Questo si capisce già
nel momento in cui si presentano i primi personaggi che si affacciano
sulla soglia del romanzo, o meglio sul palco della Storia stessa che
è lo scenario della vicenda. È questo il senso di ineluttabile
disfatta che muove le vicende della protagonista Ida Ramundo e del
suo aguzzino bavarese, accennato da pochi tratti, destinato, egli
stesso, a divenire vittima della storia poche pagine dopo il suo
crimine contro la stessa Ida.
Con un piccolo
specchietto viene introdotto il soldato tedesco.“Un giorno di
gennaio dell'anno 1941 un soldato tedesco camminava nel quartiere di
San Lorenzo a Roma. Sapeva 4 parole in tutto d'italiano e del mondo
sapeva poco o niente. Di nome si chiamava Gunther.
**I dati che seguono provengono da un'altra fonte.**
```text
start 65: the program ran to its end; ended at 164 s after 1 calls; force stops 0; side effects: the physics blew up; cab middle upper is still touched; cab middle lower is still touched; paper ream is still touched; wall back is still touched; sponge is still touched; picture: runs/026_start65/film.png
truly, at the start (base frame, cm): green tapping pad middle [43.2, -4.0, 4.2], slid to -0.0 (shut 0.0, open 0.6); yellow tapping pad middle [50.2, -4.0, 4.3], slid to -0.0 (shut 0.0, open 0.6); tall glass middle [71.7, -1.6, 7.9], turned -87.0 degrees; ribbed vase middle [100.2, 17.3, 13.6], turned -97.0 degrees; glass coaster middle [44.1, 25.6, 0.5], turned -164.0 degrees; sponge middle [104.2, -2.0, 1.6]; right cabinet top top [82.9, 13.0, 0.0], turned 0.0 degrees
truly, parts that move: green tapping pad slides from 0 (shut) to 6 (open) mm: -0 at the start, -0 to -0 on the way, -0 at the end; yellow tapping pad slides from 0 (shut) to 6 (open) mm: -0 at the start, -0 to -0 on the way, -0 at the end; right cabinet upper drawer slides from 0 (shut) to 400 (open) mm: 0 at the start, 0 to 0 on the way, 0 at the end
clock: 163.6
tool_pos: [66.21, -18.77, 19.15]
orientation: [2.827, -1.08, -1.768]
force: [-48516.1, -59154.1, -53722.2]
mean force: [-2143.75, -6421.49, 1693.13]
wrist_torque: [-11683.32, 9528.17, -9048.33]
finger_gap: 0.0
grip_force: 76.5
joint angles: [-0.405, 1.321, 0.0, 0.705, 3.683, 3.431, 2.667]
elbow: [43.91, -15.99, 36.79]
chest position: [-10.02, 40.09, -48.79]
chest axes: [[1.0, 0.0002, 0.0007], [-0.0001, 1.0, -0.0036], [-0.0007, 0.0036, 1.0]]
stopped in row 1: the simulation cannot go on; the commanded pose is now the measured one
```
Il cognome rimane
sconosciuto”. Anch'esso risucchiato e ingoiato nella Storia con il
suo crimine.
Un crimine che ha in sé
il peccato, la colpa che la protagonista femminile cercherà di
nascondere, come una malattia che essa stessa ha contratto,
similmente ai segni di una lebbra e che la porteranno a rifuggire la
sua stessa idea di innocenza, in quanto macchiata da una colpa
indicibile, inconfessabile; una malattia sociale di esclusione quasi
paragonabile a quella sua epilessia giovanile, che colpirà anche il
suo secondogenito, o la sua paura esistenziale in quanto donna con
radici giudaiche.
Ma come per un
contrappasso dantesco, dal ventre di Ida, macchiato da una colpa che
non le appartiene, non può che sbocciare Giuseppe, spensierata
creatura che accompagna sua madre nel dramma di una Roma occupata e
martoriata, tra aguzzini nazi-fascisti e il timore dei bombardamenti
alleati, in mezzo ad altri sfollati vittime della Storia, capace di
consolare quel dramma personale e umano con la sua timida
iniziazione alla vita.
Nel romanzo della
Morante, a differenza dell'opera di Levi, è significativo il valore
cronachistico della vicenda; in questo senso i capitoli del romanzo
sono le date, in cui, quasi come in
una tabula dealbata, rievocando il sottotitolo della prima edizione
“Uno scandalo che dura da diecimila anni”, vengono raccolte e
descritte le vicende dei sette anni in cui è ambientato il romanzo,
tra 1941 e 1947, collocandole tra un prima e un dopo imprecisati,
sottratti ad un passato appena accennato e un futuro identico a ciò
che è stato: segnati anch'essi, passato e futuro, da violenza e
soprusi. La vicenda di Ida, strappata al flusso del tempo altro non è
che una chiarificazione dell'insensatezza di quella Storia che scorre
sempre uguale tra le macerie che si lascia alla spalle senza curarsi
di chi trascina via, di chi svanisce tra i suoi flutti, senza un razionale perché; “E
la Storia continua”.
Come ricorda la stessa
Morante, in apertura del romanzo, citando un sopravvissuto di
Hiroshima:
«Non c'è parola, in
nessun linguaggio umano, capace di consolare le cavie che non sanno
il perché della loro morte»
Bibliografia:
- Morante, Elsa: “La Storia”, Einaudi (2009)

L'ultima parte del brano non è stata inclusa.